MINISTER FOR IMMIGRATION AND
MULTICULTURAL AFFAIRS
First Respondent

REFUGEE REVIEW TRIBUNAL
Second Respondent

JUDGE:

LINDGREN J

DATE OF ORDER:

15 NOVEMBER 2006

WHERE MADE:

SYDNEY

THE COURT ORDERS THAT:

1.The application for an extension of time be dismissed.

2.The applicant pay the first respondent’s costs of the application.

Note:    Settlement and entry of orders is dealt with in Order 36 of the Federal Court Rules.


IN THE FEDERAL COURT OF AUSTRALIA

NEW SOUTH WALES DISTRICT REGISTRY

NSD 1641 OF 2006

BETWEEN:

SZITM
Applicant

AND:

MINISTER FOR IMMIGRATION AND
MULTICULTURAL AFFAIRS
First Respondent

REFUGEE REVIEW TRIBUNAL
Second Respondent

JUDGE:

LINDGREN J

DATE:

15 NOVEMBER 2006

PLACE:

SYDNEY

REASONS FOR JUDGMENT

  1. The applicant seeks an extension of time in which to appeal against a decision of the Federal Magistrates Court of Australia.  On 28 July 2006, that Court dismissed his application for review of a decision of the Refugee Review Tribunal (‘the Tribunal’) and ordered him to pay the costs of the first respondent (‘the Minister’) in the sum of $5000.  The decision of the Tribunal was a decision made on 18 December 2003, and handed down on 15 January 2004, by which the Tribunal affirmed a decision of the Minister’s delegate not to grant a protection visa to the applicant. 

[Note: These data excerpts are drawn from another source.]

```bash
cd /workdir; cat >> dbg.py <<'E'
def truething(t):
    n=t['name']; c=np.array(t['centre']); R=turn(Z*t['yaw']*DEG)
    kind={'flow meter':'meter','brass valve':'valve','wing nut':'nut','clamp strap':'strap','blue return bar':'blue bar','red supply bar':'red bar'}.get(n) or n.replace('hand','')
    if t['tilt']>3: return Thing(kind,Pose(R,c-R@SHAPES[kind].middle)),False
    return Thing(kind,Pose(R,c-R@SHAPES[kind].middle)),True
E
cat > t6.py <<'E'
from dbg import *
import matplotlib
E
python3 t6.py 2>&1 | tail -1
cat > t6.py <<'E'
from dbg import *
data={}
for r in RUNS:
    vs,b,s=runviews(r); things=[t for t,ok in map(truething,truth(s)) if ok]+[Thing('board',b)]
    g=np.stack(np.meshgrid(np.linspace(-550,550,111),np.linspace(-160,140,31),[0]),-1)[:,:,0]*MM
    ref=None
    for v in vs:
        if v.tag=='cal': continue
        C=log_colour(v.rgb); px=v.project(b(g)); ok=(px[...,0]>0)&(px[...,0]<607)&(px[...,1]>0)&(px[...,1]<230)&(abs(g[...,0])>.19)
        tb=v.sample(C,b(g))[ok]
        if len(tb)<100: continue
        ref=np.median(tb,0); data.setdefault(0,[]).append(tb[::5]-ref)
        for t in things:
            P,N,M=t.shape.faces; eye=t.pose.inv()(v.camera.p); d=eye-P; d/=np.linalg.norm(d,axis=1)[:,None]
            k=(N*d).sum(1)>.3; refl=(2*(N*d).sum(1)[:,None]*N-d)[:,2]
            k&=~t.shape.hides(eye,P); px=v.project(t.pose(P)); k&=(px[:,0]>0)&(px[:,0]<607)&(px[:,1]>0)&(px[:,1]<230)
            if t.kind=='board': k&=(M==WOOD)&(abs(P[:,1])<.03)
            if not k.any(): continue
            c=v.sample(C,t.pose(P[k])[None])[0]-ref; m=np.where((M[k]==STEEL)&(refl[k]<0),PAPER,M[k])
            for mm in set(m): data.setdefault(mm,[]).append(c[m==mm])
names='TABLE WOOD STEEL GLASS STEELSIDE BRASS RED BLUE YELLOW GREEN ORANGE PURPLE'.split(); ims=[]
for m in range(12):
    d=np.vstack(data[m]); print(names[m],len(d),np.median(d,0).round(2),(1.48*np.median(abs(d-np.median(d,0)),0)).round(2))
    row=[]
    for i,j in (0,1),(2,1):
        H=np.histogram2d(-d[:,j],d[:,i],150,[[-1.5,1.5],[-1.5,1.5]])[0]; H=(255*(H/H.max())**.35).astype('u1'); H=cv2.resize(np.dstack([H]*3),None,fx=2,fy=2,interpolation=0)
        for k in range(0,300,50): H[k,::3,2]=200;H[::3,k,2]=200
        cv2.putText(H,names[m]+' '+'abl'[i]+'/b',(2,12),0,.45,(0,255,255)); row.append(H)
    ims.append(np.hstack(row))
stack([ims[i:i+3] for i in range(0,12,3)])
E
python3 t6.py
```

  2. The applicant filed his application in this Court on 28 August 2006, ten days after the expiry, on 18 August 2006, of the 21 days period for appealing:  Federal Court Rules O 52 r 15(1).

  3. The Tribunal found the applicant to be a national of the People’s Republic of China (‘PRC’).  It accepted that he had been retrenched during an exercise of economic reform.  His case was that after the retrenchment he became disillusioned and embarked upon a series of outbursts against the Chinese authorities.  Thus, his claim was that he had a well-founded fear of persecution on grounds of political opinion.

  4. The applicant did not appear before the Tribunal at the hearing on 17 December 2003.  A notice of that hearing had been sent to him on 11 November 2003, both at his residential address and to a post office box nominated by him.  He said today that his agent did not make him aware of the hearing date, and that if he did receive the notification at his residential address he would not have understood it.

  5. There were various matters on which the Tribunal was not satisfied, having regard to the little evidence that was before it. 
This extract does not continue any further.